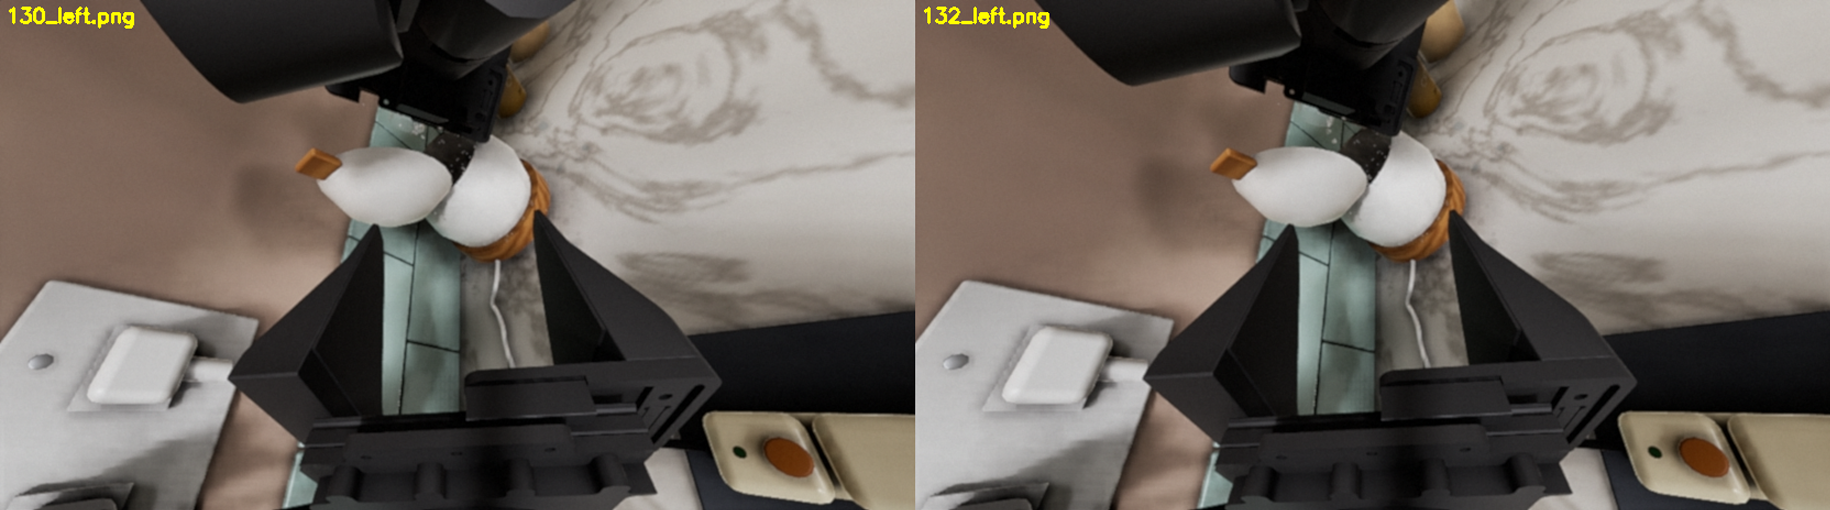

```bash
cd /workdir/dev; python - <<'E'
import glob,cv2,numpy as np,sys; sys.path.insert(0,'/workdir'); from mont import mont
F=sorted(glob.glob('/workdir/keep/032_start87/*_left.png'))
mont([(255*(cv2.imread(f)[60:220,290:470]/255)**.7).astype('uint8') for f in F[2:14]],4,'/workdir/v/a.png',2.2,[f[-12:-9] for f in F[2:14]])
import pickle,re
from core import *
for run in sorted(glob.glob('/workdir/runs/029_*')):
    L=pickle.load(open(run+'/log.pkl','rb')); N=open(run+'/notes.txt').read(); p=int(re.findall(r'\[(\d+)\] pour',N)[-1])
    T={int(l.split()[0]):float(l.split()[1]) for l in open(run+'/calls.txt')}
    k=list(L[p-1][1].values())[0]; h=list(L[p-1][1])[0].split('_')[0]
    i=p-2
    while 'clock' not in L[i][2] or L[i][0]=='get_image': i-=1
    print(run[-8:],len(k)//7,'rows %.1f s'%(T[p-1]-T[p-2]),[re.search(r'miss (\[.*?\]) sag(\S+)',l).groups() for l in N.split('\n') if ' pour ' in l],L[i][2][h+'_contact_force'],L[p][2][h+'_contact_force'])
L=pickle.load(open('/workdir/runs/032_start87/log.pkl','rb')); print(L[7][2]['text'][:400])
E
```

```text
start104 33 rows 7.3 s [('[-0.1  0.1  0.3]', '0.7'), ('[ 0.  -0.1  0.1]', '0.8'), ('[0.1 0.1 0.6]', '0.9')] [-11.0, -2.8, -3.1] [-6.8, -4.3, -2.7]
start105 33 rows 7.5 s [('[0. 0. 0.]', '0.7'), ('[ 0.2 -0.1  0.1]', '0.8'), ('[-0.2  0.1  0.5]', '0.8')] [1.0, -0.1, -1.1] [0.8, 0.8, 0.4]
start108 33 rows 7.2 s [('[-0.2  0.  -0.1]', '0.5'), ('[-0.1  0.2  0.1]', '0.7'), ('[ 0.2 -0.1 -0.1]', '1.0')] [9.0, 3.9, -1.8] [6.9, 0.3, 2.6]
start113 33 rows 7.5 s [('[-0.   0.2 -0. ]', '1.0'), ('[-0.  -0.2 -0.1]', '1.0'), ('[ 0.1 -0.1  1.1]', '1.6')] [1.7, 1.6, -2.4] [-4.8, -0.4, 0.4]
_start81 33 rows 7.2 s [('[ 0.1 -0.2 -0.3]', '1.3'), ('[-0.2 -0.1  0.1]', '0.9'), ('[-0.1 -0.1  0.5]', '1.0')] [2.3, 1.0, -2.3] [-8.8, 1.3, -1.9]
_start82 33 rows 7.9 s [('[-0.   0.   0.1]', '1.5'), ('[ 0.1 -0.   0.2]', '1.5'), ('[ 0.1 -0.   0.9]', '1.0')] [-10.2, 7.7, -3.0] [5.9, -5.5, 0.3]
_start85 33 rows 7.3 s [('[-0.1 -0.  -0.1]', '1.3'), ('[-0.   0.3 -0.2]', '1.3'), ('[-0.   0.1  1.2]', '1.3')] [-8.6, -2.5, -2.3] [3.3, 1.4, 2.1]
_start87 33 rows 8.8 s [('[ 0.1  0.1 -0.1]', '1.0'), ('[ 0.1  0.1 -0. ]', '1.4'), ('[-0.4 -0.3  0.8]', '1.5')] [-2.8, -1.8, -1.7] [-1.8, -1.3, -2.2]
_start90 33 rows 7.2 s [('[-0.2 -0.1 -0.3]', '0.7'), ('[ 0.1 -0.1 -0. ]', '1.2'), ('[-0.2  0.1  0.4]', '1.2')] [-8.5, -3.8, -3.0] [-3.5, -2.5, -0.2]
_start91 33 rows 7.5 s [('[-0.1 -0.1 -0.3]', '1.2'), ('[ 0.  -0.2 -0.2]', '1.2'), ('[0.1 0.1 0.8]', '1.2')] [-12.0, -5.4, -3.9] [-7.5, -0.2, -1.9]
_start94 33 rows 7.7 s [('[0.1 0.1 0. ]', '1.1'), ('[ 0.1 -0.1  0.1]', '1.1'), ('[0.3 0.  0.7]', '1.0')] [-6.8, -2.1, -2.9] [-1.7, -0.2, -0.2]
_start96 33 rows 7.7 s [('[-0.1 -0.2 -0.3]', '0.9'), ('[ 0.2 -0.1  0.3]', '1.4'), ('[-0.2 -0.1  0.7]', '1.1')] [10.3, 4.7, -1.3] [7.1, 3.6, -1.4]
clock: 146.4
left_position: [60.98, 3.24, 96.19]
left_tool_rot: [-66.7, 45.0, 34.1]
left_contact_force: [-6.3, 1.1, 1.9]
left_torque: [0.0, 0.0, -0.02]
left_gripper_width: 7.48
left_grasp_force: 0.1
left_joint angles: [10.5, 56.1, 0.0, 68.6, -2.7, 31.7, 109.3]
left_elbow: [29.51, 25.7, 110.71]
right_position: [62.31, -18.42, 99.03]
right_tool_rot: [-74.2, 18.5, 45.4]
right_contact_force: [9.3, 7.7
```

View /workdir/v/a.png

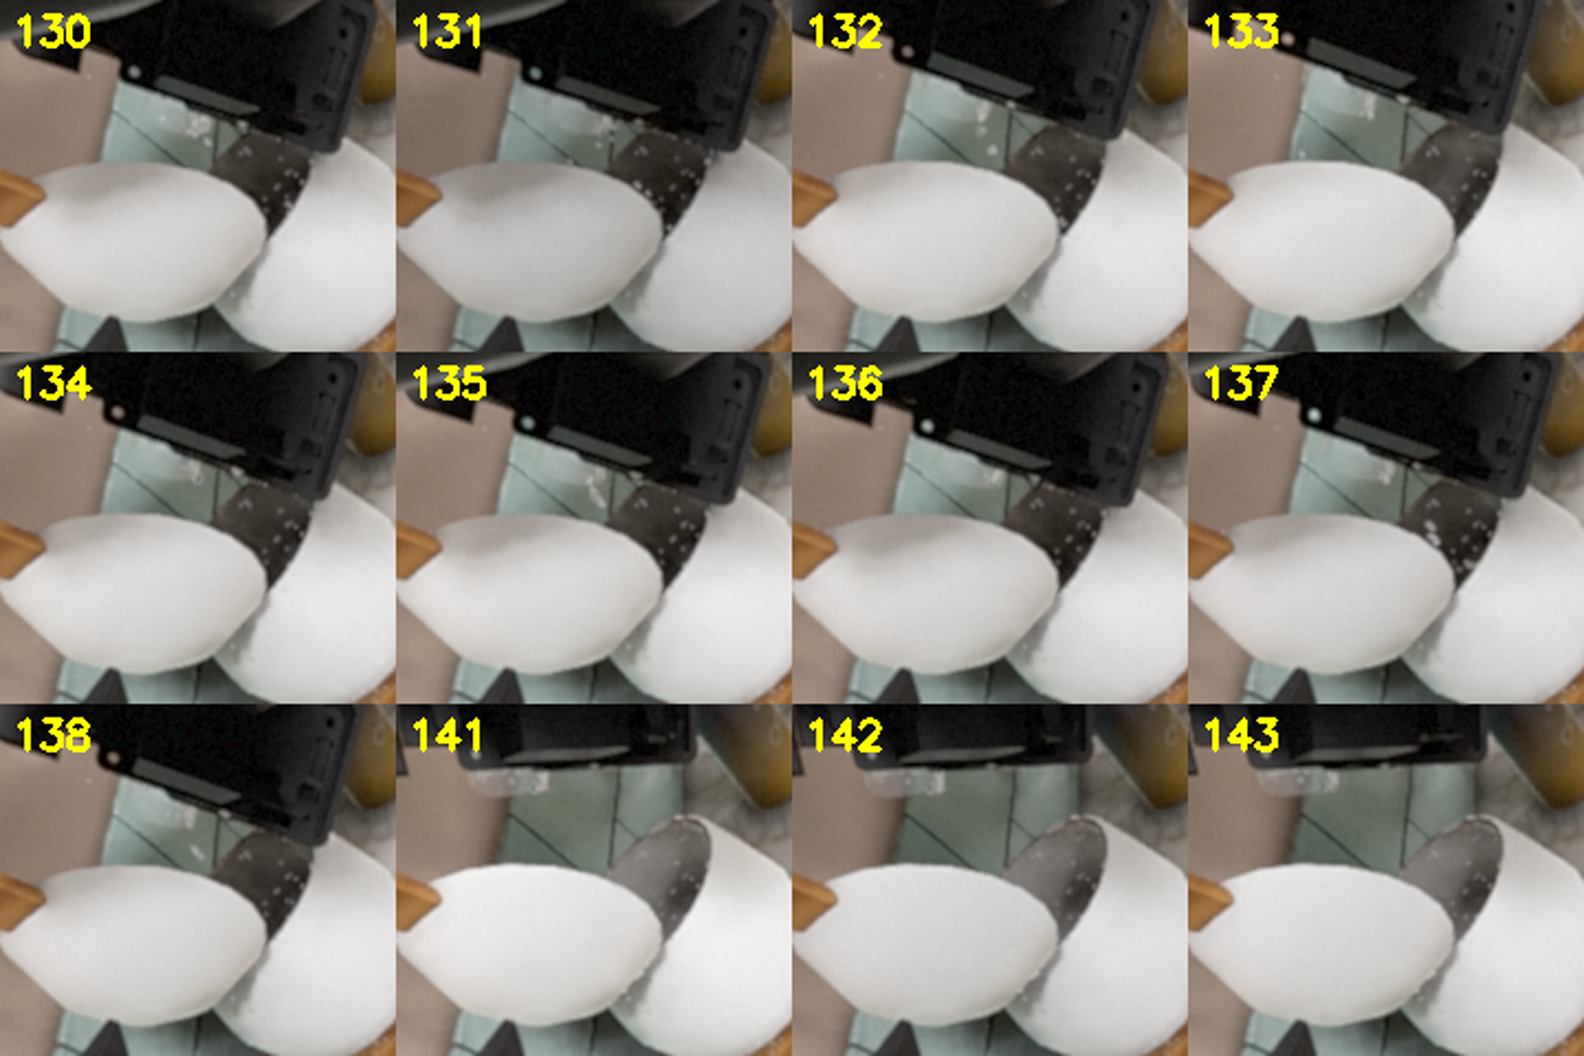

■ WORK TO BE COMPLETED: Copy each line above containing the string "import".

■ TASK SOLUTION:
import glob,cv2,numpy as np,sys; sys.path.insert(0,'/workdir'); from mont import mont
import pickle,re
from core import *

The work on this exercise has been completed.